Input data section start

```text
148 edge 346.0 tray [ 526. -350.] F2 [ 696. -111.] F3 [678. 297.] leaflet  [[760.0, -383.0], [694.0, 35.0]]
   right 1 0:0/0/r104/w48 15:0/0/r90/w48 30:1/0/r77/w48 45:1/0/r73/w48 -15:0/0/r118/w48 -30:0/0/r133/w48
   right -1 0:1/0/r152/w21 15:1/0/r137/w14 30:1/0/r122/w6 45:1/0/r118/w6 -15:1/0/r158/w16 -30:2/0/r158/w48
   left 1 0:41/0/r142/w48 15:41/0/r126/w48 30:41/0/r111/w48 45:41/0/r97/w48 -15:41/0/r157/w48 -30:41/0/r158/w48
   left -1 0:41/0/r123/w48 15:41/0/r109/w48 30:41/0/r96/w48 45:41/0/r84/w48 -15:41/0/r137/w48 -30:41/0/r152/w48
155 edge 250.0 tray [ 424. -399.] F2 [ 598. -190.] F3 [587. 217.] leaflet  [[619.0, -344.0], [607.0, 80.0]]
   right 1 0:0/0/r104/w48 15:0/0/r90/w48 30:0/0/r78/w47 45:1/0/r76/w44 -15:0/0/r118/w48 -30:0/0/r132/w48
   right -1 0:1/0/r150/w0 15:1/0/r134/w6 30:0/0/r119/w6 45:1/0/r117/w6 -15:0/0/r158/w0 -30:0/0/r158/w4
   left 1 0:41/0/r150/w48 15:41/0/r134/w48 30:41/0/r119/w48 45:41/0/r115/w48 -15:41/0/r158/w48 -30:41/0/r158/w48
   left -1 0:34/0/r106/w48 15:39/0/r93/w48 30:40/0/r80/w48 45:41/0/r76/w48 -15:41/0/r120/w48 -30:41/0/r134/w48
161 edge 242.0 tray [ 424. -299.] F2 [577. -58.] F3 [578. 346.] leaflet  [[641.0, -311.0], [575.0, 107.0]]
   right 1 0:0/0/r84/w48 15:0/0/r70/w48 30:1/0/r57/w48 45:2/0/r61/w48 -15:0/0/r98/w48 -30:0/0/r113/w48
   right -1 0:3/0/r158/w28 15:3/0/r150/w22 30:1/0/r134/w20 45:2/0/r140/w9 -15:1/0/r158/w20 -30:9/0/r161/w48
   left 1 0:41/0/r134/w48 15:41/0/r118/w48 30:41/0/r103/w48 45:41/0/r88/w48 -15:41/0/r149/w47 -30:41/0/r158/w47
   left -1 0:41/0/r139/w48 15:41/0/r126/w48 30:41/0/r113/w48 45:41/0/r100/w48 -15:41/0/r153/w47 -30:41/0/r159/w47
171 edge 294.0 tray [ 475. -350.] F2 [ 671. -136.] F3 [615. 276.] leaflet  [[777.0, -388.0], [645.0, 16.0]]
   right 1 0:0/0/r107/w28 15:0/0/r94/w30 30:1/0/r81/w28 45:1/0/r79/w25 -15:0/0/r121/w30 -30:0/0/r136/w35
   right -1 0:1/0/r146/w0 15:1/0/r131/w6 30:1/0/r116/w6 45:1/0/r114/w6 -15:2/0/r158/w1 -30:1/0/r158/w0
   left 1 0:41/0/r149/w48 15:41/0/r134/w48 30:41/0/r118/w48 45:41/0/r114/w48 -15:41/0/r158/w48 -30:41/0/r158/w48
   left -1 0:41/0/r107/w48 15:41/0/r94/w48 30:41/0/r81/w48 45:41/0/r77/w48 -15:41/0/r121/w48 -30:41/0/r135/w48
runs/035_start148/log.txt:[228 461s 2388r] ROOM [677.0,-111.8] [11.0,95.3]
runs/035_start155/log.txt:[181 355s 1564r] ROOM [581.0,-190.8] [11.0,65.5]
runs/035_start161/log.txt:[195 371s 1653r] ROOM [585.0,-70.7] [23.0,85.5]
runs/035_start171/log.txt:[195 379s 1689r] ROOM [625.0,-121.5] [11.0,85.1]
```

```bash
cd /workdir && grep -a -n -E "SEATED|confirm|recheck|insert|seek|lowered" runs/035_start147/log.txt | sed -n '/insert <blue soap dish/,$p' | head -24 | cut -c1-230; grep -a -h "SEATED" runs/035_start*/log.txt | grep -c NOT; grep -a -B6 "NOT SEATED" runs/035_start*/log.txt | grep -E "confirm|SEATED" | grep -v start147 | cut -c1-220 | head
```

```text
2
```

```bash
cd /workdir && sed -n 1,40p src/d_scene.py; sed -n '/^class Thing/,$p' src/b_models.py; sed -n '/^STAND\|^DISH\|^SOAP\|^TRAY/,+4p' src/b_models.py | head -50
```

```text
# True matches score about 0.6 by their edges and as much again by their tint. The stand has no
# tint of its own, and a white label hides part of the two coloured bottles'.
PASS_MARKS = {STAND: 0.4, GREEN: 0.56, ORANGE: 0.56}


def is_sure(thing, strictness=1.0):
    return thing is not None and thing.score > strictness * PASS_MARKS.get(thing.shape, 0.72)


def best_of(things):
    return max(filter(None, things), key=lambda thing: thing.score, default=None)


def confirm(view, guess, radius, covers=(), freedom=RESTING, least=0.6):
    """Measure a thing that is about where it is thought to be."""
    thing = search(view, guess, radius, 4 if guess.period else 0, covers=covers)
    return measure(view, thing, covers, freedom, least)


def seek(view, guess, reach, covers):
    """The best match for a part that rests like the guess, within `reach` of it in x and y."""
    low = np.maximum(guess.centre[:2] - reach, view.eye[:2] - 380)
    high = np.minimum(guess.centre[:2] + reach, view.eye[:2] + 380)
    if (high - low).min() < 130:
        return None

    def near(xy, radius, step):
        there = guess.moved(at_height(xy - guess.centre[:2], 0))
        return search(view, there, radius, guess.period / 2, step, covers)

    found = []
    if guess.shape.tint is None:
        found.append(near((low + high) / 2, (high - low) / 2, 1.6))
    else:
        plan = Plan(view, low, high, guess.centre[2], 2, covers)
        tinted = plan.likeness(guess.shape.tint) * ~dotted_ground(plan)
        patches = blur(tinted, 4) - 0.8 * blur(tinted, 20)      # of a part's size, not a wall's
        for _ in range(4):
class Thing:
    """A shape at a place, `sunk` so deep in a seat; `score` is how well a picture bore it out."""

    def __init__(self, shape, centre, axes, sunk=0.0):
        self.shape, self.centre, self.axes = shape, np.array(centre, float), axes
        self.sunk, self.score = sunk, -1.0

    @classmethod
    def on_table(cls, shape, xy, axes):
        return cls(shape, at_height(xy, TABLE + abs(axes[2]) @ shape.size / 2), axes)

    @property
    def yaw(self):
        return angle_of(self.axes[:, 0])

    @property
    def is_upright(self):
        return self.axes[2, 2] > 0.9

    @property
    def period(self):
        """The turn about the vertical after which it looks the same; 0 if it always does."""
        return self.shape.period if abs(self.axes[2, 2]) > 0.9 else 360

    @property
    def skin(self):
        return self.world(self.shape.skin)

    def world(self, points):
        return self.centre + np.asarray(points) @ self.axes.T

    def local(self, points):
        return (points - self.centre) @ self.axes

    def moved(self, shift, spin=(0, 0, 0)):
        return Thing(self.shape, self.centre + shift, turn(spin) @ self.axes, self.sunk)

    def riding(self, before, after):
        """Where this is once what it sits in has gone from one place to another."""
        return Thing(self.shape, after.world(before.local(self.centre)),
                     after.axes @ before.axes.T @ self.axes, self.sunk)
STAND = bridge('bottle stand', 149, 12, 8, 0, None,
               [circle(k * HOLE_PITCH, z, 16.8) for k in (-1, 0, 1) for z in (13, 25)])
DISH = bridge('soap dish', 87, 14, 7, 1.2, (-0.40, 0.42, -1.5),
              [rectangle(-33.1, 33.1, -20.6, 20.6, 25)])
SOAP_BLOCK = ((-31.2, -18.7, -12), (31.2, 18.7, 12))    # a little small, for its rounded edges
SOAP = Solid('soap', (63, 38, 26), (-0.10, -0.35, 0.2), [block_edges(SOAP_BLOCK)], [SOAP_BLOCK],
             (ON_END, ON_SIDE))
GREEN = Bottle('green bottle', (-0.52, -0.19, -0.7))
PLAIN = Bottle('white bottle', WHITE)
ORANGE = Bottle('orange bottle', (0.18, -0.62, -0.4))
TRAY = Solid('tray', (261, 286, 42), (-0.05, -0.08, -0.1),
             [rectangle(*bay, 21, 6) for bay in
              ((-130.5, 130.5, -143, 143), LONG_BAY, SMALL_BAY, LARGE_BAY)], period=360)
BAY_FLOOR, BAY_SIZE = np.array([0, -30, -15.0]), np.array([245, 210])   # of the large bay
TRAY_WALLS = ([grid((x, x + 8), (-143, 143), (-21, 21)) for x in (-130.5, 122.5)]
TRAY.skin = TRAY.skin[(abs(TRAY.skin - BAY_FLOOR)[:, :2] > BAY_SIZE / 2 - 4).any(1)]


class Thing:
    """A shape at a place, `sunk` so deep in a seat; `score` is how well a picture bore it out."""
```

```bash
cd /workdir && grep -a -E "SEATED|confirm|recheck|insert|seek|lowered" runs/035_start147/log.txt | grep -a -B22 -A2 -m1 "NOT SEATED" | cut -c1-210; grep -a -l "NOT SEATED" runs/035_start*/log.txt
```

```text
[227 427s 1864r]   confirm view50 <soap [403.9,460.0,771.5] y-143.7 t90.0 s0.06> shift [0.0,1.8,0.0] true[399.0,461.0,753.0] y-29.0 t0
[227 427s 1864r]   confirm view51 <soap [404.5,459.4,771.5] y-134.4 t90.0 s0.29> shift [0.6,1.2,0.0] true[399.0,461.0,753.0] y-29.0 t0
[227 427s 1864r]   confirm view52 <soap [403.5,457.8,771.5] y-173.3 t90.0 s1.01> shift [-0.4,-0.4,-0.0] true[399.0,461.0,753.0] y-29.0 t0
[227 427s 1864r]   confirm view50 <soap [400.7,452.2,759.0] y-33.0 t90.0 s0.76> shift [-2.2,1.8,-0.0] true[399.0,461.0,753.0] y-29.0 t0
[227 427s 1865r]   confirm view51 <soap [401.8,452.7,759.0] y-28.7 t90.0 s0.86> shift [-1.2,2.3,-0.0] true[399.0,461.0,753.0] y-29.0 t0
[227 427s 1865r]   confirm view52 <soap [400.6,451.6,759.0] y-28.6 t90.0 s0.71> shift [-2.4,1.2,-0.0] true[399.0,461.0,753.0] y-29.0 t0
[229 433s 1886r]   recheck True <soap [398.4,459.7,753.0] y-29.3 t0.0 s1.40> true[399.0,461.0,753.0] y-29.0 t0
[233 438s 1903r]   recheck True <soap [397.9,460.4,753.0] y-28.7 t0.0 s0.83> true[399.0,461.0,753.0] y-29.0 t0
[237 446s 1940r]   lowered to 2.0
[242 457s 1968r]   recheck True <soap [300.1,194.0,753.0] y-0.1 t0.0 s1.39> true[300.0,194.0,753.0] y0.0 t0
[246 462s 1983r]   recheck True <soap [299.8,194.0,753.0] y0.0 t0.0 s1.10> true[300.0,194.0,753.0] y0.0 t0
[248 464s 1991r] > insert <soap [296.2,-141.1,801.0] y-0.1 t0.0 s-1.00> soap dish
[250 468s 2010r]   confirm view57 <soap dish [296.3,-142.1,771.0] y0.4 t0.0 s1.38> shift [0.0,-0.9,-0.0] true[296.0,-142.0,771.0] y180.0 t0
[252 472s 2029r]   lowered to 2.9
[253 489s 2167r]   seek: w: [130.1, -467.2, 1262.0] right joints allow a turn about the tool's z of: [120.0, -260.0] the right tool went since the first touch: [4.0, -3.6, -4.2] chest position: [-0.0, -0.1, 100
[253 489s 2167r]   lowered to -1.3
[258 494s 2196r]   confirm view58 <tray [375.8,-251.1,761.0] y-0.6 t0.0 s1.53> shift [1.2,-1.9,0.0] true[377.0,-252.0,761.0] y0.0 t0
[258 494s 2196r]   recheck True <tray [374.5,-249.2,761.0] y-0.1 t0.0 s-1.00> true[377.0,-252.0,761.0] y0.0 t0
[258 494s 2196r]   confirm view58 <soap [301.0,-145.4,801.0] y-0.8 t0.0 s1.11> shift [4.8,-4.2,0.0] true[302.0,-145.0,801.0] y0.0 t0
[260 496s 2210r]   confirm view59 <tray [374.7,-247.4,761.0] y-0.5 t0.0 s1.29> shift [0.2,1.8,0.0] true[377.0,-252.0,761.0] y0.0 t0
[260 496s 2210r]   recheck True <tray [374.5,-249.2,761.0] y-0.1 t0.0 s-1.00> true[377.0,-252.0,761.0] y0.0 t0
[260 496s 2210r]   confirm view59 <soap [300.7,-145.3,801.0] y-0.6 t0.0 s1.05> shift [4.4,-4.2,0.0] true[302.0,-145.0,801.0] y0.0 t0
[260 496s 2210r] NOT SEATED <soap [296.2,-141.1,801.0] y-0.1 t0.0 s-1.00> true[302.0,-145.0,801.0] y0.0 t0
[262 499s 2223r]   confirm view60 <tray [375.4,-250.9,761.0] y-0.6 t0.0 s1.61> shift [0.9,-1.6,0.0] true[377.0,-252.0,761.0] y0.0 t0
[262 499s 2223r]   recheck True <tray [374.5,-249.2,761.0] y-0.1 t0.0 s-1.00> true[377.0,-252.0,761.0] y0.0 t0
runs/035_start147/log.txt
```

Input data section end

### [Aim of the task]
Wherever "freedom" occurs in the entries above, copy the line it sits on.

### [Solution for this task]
def confirm(view, guess, radius, covers=(), freedom=RESTING, least=0.6):
    return measure(view, thing, covers, freedom, least)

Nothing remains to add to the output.